The tarr.xml starts with information about locus name, sample name and user name. This is followed by read information, question mark positions, phasing region, number of genotypes and IMGT version.
Next, the XML tab is divided in a number of sections:
Regions
This section describes the start and end positions of the exons, introns, and UTRs. Position numbers match the genomic numbering of the IMGT/HLA website.
Priority Regions
This section describes the regions that have priority for genotype analysis. The priority regions include all exons and their splice sites, but also certain parts of the introns and UTR that are important for the correct identification of particular low expressed alleles and null alleles.
Haplotypes
This section describes the areas of the sequence that can belong to either allele 1, allele 2, or both alleles. The nucleotide sequences of all homozygous and heterozygous areas are described here, together with the first and last position. For each heterozygous area, two nucleotide sequences are reported with suffix ‘.1’ and ‘.2’, representing the two alleles.

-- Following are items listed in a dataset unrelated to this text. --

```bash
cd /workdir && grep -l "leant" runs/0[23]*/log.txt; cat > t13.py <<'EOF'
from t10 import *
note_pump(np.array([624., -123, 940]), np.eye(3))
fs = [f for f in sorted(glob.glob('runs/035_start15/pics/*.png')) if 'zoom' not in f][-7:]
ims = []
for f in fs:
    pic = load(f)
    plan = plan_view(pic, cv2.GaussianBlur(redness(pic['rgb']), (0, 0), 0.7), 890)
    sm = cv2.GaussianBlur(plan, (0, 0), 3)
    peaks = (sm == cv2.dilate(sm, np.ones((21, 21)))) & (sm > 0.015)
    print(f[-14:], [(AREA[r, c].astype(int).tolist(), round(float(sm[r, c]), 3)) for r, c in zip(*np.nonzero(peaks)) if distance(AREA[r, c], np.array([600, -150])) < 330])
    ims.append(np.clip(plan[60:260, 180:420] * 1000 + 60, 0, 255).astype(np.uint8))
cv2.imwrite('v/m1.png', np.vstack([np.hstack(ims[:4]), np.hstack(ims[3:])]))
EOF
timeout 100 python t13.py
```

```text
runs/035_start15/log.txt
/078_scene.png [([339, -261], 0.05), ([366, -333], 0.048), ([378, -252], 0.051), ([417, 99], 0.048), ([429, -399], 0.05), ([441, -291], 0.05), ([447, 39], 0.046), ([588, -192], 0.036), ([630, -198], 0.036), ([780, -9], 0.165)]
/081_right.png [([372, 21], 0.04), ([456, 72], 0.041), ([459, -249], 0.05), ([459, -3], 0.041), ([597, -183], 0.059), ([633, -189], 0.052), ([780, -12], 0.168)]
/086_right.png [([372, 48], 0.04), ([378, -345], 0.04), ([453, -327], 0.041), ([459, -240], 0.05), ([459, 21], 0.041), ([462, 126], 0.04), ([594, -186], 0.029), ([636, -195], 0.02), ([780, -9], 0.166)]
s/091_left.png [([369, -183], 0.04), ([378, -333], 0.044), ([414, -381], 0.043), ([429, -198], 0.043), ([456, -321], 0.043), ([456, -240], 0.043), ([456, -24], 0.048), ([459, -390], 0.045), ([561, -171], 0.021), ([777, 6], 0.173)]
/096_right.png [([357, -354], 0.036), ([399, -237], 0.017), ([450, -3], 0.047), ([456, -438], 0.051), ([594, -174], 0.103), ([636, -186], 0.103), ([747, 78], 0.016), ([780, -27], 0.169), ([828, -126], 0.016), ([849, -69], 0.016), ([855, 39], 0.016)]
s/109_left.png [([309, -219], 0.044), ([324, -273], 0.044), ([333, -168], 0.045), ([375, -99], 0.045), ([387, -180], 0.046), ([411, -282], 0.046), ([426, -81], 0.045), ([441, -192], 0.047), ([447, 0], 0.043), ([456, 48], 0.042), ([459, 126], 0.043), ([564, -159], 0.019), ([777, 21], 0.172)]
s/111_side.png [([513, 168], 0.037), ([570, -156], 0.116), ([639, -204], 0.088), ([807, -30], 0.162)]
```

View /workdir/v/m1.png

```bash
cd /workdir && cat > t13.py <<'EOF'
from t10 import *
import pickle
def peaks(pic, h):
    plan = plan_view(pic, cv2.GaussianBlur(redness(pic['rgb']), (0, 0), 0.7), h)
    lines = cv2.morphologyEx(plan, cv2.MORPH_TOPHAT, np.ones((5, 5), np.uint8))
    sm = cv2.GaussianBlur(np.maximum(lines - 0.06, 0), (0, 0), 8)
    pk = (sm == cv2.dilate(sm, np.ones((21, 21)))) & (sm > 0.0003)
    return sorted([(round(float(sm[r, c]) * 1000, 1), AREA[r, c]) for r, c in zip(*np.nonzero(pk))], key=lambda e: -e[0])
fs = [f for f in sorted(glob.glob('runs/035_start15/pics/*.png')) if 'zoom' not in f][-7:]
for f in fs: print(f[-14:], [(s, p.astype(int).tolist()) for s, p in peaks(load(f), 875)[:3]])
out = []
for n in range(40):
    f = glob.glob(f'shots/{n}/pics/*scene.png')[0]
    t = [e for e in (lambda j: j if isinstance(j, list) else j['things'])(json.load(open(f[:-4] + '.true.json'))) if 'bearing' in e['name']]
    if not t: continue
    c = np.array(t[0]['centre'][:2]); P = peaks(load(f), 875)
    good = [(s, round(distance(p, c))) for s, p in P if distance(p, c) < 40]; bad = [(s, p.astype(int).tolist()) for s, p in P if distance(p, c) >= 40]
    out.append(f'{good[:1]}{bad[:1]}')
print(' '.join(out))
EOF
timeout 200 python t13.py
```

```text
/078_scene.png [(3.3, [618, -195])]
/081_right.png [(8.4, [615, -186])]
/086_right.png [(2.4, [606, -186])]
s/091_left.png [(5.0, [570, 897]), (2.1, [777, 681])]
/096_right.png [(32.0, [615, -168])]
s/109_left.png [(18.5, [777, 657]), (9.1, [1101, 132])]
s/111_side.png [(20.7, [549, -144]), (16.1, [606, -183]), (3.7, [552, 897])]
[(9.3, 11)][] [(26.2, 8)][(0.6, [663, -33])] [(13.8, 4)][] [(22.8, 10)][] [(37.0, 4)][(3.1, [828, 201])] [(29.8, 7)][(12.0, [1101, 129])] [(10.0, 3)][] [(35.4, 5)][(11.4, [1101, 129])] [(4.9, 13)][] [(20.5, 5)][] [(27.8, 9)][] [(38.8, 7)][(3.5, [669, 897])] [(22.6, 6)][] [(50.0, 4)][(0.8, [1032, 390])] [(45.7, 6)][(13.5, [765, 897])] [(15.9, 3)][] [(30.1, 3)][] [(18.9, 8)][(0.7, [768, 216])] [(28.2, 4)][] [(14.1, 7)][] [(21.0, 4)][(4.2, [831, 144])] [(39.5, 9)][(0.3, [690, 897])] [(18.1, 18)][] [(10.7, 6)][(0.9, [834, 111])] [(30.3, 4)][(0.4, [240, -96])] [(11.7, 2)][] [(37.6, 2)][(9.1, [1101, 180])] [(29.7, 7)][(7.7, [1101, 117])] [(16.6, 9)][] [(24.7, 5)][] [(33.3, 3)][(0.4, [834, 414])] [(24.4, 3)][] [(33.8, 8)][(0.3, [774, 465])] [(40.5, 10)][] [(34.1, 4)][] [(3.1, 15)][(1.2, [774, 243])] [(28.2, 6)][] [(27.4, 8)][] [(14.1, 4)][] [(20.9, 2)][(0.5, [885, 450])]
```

The homozygous and heterozygous areas can be combined to form the whole sequence of both alleles. Which of the areas can be combined to form the best match, is described in the next section (Matches).
Matches
This section describes how the sequences of the homozygous and heterozygous areas should be combined to form the best matching genotype.
For example, in case a sample shows two heterozygous areas (2 phasing regions), three homozygous areas will be reported as well: one homozygous area in between the two heterozygous areas and 2 homozygous areas flanking both sides.
Homozygous1 represent both alleles at the first homozygous region.
Heterozygous1.1 and heterozygous1.2 represent the two alleles at the first heterozygous region.
An allele matching with phasing = “1,1” has sequence:
homozygous1 + heterozygous1.1 + homozygous2 + heterozygous2.1 + homozygous3.
In this configuration, the second allele is represented by phasing= “2,2”:
homozygous1 + heterozygous1.2 + homozygous2 + heterozygous2.2 + homozygous3.
Match Sets
This section describes how many mismatches there are in the introns, exons, priority regions, and non-priority regions. For each allele within the match, the phasing, number of mismatches, and the location and content of the mismatches are listed. This section also describes for each mismatch which number in the sequence is mismatched, and to which IMGT/HLA database number this corresponds.
Typing result
This section shows a list of the genotypes with 0 Exon+ mismatches, including the CWD, P group, G group and Serology information.
The XML tab ends with information about the used software version and the analysis settings.